Yes, Hackenberg is seeing everything for the first time, but the more he can see between the games and how he processes that can help him be ready to absorb it when he does see it.

Freshmen are always asked what the primary difference is between the high school level and the college game, the biggest adjustment they have to make. Almost invariably, they say it's the speed of the game. That all 22 guys on the field are playing the way maybe only three or four played in any high school game can be overwhelming for linebackers or running backs. Imagine being the guy that is responsible for putting the entire offense in motion on every snap and handling that adjustment.

Hackenberg said that adapting to the new pace wasn't exactly a "concern" for him but he tried to be aware of it early in the season. He credits O'Brien with giving him easy reads and easy throws to help ease the transition but understands that it's an ongoing process.

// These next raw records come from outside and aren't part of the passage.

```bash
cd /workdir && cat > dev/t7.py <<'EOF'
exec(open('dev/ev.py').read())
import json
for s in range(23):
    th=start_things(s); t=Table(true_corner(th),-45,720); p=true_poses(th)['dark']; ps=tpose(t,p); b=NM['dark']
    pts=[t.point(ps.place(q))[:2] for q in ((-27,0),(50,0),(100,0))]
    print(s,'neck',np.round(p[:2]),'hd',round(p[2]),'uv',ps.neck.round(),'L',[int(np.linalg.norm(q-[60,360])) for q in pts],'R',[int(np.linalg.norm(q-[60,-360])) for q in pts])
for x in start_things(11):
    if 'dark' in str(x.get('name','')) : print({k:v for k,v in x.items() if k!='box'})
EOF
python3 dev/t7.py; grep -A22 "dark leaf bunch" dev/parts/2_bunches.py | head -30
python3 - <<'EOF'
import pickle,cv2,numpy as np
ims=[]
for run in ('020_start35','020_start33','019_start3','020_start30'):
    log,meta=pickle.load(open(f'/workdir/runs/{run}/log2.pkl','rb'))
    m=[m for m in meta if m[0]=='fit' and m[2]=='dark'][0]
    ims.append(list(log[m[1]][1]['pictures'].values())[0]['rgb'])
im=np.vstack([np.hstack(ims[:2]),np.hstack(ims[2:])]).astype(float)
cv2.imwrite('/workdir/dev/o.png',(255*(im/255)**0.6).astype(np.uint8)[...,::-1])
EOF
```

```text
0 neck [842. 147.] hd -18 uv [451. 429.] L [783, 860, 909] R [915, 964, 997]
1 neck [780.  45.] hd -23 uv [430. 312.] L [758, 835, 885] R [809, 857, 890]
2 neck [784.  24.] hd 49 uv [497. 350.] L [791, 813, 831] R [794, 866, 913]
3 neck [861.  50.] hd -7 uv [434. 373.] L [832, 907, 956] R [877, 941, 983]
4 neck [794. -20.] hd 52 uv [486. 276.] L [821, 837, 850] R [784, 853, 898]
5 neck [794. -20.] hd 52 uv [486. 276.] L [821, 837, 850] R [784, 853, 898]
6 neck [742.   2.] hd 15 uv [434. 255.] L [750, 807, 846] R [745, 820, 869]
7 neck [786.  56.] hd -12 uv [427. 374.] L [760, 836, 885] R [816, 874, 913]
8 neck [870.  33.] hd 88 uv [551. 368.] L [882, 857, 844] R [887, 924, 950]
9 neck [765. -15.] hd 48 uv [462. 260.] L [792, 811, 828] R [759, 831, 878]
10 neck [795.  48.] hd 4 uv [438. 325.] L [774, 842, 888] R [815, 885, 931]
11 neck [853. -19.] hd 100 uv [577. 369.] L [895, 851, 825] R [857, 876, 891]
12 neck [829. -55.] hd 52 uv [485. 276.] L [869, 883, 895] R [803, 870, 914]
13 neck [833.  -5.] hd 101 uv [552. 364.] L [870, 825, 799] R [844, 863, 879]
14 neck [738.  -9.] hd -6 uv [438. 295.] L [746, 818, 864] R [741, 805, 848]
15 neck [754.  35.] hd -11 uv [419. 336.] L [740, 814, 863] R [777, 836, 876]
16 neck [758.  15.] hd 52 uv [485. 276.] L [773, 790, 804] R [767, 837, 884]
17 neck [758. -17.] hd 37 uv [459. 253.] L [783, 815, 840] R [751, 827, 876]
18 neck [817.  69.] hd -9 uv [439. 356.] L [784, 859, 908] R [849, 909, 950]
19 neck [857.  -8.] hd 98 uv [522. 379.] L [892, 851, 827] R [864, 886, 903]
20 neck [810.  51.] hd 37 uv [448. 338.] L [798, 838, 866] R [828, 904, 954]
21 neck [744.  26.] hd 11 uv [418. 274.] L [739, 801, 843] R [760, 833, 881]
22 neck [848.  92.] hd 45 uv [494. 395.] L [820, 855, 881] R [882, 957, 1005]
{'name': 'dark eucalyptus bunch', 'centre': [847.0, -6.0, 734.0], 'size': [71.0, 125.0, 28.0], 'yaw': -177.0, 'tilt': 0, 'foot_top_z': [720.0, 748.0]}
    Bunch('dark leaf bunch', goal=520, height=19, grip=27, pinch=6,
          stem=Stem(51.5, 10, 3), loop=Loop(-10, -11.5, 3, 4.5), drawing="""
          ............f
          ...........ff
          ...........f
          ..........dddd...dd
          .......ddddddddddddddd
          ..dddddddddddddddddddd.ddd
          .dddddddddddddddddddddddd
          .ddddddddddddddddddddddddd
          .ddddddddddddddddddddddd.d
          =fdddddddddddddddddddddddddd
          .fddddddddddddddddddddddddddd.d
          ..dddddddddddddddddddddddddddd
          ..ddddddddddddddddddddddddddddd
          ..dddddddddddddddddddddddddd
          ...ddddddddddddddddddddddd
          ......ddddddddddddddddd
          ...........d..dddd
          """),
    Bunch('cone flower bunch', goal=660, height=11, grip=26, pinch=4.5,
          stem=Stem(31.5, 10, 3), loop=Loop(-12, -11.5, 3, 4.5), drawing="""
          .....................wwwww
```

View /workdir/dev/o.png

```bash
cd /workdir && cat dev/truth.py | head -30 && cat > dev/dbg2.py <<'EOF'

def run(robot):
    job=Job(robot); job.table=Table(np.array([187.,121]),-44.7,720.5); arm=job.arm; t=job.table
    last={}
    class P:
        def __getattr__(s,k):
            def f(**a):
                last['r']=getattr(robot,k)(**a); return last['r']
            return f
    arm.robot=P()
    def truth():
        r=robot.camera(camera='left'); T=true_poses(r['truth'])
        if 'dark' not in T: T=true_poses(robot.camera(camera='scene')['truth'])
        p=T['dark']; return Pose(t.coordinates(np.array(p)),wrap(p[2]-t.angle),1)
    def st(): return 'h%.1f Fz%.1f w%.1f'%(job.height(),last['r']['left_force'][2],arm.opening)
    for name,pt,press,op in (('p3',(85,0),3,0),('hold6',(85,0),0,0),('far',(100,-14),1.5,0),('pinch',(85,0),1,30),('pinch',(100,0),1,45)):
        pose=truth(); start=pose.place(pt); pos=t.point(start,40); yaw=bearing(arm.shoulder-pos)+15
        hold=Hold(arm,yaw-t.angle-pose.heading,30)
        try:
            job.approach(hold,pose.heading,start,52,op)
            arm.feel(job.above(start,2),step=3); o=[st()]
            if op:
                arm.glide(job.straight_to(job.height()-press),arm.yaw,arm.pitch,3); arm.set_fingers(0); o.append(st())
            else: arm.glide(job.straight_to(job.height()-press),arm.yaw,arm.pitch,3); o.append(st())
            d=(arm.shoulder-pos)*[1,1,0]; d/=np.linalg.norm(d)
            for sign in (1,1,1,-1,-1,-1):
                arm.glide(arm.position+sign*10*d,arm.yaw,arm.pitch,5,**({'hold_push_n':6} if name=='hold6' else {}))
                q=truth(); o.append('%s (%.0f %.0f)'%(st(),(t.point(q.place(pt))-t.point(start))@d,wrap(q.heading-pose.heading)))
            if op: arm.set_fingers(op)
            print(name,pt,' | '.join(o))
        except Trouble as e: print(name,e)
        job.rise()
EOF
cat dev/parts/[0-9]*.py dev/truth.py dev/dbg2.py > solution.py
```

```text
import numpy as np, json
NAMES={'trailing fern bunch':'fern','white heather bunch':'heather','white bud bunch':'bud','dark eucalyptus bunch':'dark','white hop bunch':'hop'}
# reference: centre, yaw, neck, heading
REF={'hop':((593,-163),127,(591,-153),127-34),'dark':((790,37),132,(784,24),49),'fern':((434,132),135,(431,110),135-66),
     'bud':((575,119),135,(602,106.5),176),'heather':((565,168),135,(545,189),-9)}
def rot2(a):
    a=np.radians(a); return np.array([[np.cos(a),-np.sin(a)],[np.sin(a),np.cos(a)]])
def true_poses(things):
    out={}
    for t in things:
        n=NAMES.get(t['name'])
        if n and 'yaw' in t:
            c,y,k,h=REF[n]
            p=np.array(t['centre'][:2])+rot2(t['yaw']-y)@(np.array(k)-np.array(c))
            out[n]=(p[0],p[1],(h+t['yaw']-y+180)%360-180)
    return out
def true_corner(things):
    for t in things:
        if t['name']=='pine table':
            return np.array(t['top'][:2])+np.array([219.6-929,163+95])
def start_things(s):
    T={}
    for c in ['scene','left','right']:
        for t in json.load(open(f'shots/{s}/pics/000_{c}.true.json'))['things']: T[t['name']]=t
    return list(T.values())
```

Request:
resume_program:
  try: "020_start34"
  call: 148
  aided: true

"I still think that's an ever-changing part of the game," he said. "I don't think I'll be 100 percent comfortable until later on in the season, but I've gotten a lot more comfortable with that."

In addition to the weekly quarterback meetings he has with O'Brien and position coach Charlie Fisher, Hackenberg typically meets with O'Brien on Thursday and Friday afternoons for extra sessions.

"We just go over the game plan and how we're approaching the game -- what I need to do and what my role is in the offense that particular week," he said. "That's a big thing for me. It gets my mind right for Saturday."

Hackenberg has thrown six interceptions this season. He's missed open receivers by over- or under-throwing them or by not seeing them. He's taken some sacks he probably could have avoided and he's fumbled three times. He said he's focusing on getting out of the pocket more often and making more plays with his feet -- when the yards are there -- instead of always relying on his arm.

In that sense, he is a young quarterback. Learning from those mistakes and applying them to the next play without dwelling on them is one goal. Another is constant refinement, the slight adjustments to what might look like a flawless throwing motion to most fans or being able to make certain reads just a bit more quickly.

"We just always have to continue to improve with his accuracy and mechanics and knowledge of the offense, and I think he'll continue to do that," O'Brien said. "But I'm very pleased with where he is right now."

The quarterback, who is trying to think like his coach on game days, shares O'Brien's evaluation of his performance to date -- pleased with success, critical of the details, and never, ever satisfied.

"I'm happy where I'm at right now," Hackenberg said. "I just feel like there's always room for improvement in every aspect."

Improving is about the only thing Hackenberg is doing right now that isn't new.